Despite these complexities, the decision-making process for financial institutions falls back to the core of the financial industry model: basic risk-reward principles. Charging high monthly and per-transaction fees is common, but banking and lending institutions face fairly high risk by conducting business with MRBs.[8]However, this risk can be significantly minimized by following the guidelines of the Cole Memorandum[9] and the Financial Crimes Enforcement Network (“FinCEN”) guidance.[10] The Cole Memorandum, issued in 2013 to guide federal prosecutors in enforcing the CSA as it relates to state-sanctioned MRBs, states that financial institutions must perform substantive due diligence to ensure that business conducted with MRBs does not facilitate eight high-priority enforcement areas.[11] Pursuant to the Cole Memorandum, FinCEN released guidance in 2014 that reiterated the stance of the Cole Memorandum and gave financial institutions a methodology by which they might conduct business with MRBs regardless of the prohibition stemming from the CSA.

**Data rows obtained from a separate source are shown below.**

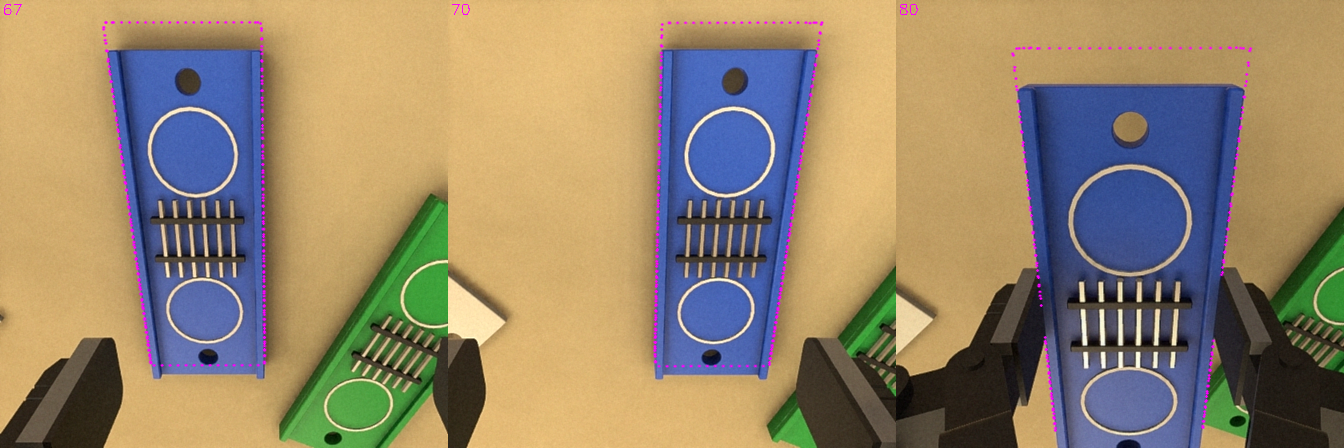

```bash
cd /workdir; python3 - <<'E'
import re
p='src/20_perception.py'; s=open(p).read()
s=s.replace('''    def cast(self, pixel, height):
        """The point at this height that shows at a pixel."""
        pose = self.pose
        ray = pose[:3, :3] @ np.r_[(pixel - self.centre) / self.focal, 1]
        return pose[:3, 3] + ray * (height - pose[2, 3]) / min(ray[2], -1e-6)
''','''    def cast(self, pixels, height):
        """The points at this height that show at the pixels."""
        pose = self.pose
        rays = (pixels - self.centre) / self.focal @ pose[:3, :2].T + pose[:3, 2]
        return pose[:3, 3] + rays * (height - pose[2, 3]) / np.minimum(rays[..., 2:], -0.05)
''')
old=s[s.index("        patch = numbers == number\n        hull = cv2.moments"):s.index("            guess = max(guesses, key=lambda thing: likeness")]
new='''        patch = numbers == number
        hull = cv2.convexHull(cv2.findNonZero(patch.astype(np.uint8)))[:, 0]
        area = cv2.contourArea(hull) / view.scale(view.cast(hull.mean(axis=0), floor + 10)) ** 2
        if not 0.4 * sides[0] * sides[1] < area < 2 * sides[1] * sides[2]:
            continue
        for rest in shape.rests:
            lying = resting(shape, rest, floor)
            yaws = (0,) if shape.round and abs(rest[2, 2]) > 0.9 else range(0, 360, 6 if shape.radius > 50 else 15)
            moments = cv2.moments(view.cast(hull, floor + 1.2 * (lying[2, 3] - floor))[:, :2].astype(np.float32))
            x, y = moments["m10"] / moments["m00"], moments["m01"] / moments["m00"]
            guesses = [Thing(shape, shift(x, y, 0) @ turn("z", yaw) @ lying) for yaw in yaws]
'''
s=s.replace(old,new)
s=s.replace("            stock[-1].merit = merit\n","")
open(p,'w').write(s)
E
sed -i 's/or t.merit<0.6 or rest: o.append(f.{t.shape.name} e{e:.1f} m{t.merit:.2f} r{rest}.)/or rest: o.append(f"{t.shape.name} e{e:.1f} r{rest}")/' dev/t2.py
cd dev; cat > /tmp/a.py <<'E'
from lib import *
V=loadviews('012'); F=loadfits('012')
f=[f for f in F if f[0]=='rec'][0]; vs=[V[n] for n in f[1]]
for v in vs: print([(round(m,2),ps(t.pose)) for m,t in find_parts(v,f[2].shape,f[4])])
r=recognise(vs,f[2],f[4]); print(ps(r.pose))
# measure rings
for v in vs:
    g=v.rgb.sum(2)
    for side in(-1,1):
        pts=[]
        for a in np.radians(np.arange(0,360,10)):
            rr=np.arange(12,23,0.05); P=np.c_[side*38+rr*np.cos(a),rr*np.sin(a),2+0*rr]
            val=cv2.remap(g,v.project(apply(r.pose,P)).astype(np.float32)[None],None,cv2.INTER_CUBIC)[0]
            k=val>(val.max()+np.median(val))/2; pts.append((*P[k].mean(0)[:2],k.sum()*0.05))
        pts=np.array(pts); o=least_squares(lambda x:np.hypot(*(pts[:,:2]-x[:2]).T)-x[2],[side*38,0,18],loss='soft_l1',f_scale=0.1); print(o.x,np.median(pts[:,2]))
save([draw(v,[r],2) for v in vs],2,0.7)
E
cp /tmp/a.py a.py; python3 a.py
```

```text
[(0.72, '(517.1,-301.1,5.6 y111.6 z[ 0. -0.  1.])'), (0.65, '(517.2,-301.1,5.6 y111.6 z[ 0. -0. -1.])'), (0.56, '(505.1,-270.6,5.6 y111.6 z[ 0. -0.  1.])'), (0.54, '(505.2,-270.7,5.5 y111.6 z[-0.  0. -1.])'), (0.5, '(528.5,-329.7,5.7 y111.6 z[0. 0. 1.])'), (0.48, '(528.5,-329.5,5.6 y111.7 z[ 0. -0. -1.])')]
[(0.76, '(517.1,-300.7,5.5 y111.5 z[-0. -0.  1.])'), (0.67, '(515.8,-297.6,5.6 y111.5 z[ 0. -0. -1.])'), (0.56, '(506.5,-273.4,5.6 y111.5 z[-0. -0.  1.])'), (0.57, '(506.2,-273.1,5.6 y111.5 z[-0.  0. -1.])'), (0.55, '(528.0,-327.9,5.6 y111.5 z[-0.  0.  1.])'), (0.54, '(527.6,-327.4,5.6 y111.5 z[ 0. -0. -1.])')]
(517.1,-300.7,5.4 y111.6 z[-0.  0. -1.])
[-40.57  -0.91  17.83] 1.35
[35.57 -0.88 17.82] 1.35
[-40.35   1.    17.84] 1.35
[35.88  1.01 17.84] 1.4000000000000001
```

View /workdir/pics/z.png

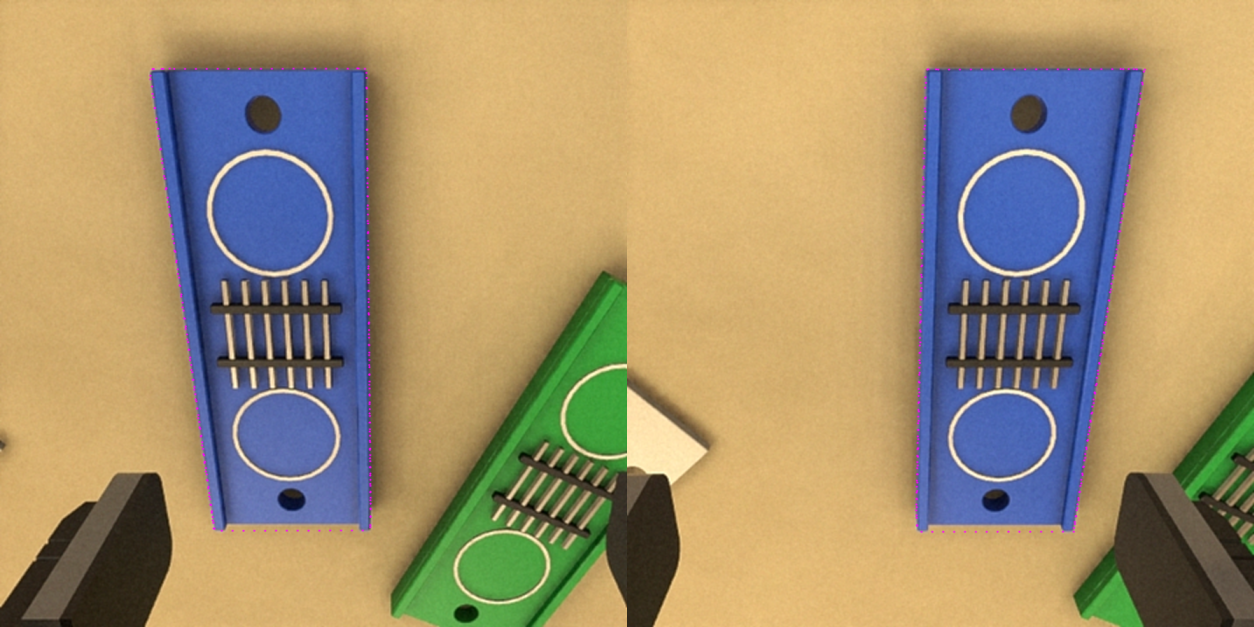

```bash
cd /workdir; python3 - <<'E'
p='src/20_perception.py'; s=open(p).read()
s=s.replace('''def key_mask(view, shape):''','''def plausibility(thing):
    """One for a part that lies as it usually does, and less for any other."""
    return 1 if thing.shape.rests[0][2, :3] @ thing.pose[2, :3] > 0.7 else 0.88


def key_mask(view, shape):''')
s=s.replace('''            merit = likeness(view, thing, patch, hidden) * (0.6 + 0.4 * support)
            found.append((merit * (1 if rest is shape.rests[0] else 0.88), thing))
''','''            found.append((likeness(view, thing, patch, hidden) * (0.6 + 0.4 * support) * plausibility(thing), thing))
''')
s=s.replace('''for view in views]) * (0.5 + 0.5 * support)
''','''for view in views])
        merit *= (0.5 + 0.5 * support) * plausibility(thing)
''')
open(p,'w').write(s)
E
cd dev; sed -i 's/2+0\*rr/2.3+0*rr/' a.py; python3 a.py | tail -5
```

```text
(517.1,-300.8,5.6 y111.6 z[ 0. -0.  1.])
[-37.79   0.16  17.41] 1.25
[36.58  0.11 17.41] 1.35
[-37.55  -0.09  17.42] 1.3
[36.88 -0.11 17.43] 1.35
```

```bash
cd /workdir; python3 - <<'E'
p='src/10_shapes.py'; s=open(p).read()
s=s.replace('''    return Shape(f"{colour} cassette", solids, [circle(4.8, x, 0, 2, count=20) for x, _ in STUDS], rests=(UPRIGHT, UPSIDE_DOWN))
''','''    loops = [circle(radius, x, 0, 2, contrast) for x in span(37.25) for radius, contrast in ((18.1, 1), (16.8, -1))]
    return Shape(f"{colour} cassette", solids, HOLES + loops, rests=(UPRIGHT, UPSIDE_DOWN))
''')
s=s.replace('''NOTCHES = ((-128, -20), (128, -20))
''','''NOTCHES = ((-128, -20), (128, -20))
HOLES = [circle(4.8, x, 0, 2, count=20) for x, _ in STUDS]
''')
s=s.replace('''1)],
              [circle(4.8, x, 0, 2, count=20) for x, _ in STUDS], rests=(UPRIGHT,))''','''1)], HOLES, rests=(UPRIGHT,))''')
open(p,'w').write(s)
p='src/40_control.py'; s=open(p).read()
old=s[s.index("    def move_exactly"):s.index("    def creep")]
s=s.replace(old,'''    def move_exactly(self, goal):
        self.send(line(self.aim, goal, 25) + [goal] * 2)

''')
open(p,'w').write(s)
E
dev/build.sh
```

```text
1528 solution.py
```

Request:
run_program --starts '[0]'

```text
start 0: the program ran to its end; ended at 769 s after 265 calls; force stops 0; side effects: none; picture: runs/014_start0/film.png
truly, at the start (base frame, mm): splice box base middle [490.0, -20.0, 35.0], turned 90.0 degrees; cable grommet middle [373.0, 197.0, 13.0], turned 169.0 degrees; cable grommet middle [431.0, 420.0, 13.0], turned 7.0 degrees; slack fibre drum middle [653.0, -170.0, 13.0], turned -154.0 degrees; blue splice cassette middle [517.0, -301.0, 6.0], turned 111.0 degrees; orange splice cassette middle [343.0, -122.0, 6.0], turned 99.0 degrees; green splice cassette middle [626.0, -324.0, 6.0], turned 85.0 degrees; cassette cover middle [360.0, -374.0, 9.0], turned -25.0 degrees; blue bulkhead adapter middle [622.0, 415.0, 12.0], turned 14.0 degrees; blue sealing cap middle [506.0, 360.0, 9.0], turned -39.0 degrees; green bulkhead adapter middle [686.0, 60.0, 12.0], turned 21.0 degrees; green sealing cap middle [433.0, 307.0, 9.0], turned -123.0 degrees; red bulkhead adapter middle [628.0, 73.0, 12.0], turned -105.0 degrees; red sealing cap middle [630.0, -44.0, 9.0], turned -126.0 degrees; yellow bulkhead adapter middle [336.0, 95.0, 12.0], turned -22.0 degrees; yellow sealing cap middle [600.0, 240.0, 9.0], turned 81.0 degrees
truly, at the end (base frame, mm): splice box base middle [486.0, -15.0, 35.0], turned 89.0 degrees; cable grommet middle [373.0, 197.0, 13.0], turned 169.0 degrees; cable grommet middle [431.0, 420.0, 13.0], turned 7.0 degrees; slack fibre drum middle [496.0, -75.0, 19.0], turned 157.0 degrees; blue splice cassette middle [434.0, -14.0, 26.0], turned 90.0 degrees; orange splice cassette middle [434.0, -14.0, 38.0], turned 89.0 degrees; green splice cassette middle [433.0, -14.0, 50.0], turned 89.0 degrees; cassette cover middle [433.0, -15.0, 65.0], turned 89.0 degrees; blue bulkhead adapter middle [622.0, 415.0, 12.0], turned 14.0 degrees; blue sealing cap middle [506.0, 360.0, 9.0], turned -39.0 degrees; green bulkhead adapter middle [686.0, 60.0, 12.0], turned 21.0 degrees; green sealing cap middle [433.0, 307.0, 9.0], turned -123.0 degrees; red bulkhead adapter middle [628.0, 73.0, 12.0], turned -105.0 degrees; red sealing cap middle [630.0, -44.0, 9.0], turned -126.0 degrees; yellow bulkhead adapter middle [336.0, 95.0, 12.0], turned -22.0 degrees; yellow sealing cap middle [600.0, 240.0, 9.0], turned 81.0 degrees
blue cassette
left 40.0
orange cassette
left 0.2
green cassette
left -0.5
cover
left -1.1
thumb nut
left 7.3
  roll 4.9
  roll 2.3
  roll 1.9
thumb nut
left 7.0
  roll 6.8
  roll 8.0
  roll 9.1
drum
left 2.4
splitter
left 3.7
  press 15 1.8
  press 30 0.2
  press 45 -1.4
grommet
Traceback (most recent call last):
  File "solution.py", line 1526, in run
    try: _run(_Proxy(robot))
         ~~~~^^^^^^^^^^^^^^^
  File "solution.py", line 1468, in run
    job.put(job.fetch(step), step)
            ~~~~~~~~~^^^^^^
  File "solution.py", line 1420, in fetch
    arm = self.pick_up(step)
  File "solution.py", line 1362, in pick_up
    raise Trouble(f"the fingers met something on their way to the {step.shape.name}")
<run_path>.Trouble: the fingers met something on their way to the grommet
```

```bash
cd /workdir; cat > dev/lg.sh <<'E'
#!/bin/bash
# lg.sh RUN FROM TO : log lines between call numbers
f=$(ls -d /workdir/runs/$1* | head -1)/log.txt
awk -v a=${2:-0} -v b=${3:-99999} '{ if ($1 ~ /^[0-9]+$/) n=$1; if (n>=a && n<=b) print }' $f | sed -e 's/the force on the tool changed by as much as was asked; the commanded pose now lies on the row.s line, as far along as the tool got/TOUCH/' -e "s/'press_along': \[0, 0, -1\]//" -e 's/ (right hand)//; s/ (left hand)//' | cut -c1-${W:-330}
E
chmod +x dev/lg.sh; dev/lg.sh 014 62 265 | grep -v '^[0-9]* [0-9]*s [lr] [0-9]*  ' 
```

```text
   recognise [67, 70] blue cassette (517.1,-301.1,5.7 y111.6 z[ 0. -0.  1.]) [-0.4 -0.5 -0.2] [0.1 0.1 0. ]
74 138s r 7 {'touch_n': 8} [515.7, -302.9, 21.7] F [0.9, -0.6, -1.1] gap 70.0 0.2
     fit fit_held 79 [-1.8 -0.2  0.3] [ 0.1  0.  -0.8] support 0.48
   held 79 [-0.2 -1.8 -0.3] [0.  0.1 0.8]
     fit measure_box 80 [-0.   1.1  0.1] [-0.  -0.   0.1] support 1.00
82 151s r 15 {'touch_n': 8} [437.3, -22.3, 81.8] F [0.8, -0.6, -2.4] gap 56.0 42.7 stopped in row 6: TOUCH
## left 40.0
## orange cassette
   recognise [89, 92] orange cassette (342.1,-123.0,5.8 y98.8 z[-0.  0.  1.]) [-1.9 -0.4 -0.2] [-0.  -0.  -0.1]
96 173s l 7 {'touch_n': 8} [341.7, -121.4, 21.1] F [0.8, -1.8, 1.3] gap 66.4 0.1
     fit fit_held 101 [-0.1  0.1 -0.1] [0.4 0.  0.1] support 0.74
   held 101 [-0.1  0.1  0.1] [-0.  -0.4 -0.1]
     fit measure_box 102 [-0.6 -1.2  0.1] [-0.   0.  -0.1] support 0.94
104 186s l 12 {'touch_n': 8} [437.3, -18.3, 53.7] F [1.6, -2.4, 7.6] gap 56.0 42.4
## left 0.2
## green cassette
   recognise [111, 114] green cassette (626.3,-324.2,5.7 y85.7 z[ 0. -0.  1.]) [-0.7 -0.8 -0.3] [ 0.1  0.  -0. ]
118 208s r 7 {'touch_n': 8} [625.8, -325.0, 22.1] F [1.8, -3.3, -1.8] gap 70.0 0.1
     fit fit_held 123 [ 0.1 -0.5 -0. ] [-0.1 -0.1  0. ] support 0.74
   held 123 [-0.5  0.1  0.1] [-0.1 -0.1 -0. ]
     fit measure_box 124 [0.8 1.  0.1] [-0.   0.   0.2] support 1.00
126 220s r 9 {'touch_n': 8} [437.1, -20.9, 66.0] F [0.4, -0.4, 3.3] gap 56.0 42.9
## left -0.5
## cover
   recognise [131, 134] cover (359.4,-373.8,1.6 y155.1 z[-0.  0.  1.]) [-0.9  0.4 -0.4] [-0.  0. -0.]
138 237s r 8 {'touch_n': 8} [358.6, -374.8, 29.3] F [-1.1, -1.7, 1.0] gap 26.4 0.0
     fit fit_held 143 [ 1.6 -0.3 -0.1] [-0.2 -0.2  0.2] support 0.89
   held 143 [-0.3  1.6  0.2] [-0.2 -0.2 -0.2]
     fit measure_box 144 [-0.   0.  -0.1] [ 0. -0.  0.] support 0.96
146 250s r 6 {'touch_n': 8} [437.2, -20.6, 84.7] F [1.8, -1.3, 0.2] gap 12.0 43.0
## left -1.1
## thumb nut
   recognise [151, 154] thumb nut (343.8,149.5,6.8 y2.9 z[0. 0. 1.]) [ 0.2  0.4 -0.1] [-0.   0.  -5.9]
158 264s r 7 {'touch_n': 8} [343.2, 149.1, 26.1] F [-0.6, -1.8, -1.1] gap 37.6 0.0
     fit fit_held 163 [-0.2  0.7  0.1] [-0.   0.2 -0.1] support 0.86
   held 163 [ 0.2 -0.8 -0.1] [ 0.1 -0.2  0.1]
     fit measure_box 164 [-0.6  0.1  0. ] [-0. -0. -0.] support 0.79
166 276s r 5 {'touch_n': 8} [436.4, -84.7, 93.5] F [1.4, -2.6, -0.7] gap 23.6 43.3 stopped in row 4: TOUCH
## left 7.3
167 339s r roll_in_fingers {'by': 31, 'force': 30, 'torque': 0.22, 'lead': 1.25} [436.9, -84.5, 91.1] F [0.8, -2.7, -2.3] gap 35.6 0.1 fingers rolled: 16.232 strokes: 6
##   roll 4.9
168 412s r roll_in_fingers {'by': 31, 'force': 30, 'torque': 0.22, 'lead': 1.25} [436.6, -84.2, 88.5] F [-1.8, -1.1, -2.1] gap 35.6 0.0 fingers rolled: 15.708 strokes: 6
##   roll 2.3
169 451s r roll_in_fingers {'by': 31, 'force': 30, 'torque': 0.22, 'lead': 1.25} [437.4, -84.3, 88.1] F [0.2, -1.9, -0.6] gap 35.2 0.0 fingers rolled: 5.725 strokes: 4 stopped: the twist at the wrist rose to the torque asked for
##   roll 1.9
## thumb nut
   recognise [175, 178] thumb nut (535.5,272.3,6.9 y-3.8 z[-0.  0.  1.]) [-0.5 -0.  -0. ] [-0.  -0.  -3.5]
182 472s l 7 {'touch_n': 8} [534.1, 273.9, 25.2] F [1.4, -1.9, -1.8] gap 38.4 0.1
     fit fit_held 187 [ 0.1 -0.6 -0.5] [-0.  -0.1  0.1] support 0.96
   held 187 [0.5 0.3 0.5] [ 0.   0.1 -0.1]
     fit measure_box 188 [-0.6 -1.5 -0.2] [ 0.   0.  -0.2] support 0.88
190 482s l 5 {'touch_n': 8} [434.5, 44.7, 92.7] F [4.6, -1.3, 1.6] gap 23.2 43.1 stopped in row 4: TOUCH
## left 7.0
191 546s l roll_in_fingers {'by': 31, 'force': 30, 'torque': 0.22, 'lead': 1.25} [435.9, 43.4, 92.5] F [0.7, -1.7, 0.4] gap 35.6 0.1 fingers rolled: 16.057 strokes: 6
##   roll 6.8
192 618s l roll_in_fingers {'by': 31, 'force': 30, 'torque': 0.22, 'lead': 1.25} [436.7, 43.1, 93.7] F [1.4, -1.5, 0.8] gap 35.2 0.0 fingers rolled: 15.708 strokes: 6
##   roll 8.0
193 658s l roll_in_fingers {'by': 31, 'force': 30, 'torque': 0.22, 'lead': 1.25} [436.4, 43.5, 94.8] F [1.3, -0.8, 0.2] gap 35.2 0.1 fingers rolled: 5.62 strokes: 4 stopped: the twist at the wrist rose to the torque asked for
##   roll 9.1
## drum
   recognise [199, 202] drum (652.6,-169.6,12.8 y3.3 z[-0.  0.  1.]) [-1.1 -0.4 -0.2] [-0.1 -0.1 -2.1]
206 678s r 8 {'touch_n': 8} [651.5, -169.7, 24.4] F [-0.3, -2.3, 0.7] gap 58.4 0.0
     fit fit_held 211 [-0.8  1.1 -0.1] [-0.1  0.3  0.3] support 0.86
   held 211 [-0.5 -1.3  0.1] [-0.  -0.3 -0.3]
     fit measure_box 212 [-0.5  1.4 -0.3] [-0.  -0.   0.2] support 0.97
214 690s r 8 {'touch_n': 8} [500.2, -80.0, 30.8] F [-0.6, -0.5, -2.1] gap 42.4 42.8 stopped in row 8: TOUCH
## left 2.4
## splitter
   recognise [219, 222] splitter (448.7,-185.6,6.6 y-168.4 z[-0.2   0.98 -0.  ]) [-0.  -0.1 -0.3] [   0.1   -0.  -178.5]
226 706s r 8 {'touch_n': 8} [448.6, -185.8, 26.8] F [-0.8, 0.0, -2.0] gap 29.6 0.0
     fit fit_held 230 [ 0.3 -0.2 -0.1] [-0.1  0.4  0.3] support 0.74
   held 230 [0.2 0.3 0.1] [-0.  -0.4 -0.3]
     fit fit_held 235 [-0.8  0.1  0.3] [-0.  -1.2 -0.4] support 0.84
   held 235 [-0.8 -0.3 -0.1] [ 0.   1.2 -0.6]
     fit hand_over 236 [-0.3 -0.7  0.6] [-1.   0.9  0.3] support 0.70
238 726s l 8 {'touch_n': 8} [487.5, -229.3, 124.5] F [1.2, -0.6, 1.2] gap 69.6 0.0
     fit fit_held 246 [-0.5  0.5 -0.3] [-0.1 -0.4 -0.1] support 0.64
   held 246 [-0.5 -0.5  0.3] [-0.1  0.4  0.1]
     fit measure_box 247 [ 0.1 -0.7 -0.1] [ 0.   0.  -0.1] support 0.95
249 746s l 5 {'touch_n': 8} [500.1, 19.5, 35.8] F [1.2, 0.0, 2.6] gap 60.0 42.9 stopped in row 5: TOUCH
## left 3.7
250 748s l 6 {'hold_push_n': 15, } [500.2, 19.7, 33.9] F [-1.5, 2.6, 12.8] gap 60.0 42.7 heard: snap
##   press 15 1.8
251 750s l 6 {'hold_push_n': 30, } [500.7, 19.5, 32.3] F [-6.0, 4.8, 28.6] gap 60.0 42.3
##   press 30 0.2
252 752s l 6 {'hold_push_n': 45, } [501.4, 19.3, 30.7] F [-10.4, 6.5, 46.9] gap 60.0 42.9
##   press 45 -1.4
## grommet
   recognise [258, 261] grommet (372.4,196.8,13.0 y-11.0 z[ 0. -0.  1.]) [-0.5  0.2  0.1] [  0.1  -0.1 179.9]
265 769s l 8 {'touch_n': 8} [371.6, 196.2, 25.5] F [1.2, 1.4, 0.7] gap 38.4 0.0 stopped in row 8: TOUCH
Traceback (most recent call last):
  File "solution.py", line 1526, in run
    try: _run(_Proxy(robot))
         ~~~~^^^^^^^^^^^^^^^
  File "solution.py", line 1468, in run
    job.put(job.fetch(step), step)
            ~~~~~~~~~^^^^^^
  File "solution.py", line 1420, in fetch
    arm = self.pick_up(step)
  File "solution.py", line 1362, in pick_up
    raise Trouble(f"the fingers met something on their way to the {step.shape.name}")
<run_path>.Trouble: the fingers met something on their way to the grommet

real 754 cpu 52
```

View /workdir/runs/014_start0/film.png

The FinCEN Guidance requires that a Suspicious Activity Report (“SAR”) be filed if a financial institution conducts business with a MRB.[12] Presuming that a MRB is following Arkansas law regarding medicinal marijuana, a banking institution providing services to the MRB would file a “Marijuana Limited” SAR to comply with federal guidance and reduce the risk of prosecution or penalty. There are also “Marijuana Priority” SARs and “Marijuana Termination” SARs, which a bank must file if it believes a MRB is violating one of the eight high-priority Cole Memorandum areas of enforcement or if a financial institution has terminated a relationship with a MRB.[13]